FEG Holdings Reports 51% Take-up in HK$ Rights Issue; 80.37 Million Shares Head for Market Placement

Bulletin Express
05/27

FEG Holdings Corporation Limited (FEG Holdings) has disclosed that its ongoing one-for-two Rights Issue attracted valid applications for 83.63 million shares as of the 22 May 2026 deadline. The subscription rate represents approximately 51.0% of the 164.00 million Rights Shares on offer.

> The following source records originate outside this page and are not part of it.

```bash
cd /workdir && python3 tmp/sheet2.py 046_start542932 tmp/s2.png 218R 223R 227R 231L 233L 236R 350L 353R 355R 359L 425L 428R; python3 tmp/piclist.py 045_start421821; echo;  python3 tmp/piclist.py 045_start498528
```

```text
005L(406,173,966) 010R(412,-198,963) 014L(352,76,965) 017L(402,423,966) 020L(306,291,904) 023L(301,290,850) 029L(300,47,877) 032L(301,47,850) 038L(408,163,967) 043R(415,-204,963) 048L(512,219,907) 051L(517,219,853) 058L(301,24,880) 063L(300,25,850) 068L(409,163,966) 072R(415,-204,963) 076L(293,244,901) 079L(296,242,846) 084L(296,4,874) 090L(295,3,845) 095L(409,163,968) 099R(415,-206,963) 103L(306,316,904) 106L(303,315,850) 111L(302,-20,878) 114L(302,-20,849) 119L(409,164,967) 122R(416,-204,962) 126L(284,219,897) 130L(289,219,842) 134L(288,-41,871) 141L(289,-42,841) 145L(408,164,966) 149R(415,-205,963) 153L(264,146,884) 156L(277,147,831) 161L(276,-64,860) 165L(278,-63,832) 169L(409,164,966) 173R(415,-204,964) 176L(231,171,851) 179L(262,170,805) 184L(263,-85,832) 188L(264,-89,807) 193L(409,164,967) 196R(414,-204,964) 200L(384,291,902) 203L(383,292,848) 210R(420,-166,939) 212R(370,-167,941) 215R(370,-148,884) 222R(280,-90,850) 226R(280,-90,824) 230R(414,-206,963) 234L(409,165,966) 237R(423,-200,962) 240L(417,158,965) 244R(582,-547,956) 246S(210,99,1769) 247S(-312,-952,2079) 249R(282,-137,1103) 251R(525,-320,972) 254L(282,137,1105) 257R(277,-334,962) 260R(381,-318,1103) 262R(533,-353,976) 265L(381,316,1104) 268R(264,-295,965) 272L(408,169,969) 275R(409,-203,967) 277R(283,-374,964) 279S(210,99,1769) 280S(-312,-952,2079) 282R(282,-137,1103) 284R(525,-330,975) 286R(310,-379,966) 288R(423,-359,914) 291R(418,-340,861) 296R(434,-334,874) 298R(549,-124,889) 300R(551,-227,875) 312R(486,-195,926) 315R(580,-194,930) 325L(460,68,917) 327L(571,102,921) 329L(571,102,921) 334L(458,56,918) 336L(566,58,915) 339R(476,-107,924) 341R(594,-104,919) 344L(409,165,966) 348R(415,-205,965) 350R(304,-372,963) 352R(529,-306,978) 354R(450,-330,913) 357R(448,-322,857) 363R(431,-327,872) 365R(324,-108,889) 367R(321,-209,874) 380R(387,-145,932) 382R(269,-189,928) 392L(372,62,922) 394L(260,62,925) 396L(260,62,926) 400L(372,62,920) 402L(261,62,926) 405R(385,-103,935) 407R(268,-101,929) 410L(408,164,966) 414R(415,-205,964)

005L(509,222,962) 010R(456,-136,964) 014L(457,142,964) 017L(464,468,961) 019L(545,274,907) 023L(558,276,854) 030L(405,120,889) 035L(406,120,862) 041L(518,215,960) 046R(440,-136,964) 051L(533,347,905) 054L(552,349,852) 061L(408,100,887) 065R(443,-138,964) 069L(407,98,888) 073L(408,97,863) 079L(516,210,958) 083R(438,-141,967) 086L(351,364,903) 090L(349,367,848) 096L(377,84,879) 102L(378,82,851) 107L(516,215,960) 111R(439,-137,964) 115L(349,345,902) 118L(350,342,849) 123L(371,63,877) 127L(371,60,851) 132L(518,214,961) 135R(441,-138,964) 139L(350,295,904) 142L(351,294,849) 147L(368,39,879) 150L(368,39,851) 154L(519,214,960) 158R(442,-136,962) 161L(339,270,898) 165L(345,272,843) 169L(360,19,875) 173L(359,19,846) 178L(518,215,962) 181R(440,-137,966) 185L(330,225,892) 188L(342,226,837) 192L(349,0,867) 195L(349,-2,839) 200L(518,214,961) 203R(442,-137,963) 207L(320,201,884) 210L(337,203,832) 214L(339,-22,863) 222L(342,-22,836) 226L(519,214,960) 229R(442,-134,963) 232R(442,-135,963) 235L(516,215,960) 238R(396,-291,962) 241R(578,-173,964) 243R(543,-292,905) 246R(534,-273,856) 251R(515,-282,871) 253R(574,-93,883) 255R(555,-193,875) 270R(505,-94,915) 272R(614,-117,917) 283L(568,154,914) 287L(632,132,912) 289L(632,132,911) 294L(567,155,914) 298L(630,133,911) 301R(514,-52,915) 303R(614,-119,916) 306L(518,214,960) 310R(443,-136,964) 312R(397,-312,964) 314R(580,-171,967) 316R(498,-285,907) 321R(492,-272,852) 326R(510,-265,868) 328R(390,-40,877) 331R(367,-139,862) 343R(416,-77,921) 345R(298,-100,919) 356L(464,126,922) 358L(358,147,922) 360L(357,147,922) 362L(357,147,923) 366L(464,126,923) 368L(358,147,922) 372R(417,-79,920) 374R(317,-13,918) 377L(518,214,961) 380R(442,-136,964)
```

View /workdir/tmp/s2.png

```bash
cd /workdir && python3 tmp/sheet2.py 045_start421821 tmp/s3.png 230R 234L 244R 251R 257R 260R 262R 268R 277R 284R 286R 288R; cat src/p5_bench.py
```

A balance of 80.37 million Unsubscribed Rights Shares (49.0% of the issue) will be dealt with under compensatory arrangements. Between 28 May and 1 June 2026, the appointed placing agent will seek independent investors on a best-effort basis. Any premium realised above the subscription price will be distributed pro rata to shareholders whose entitlements were not taken up, subject to a HK$100 minimum payment threshold; smaller sums will be retained by the company.

The board confirmed that no Non-Qualifying Shareholders were identified, eliminating the need to manage NQS Unsold Rights Shares. Should any Unsubscribed Rights Shares remain unplaced, the size of the Rights Issue will be reduced accordingly.

A results announcement covering final subscription data, placement outcomes, and net gain per share is scheduled for 9 June 2026. The Rights Issue remains conditional on Hong Kong Stock Exchange approvals and other listed prerequisites; if conditions are not fully met, the transaction may not proceed.

The company reiterates that the Rights Issue is non-underwritten, and shareholders who forgo their entitlements risk dilution proportional to the final issue size. Investors are advised to exercise caution when dealing in FEG Holdings’ securities until all conditions are fulfilled.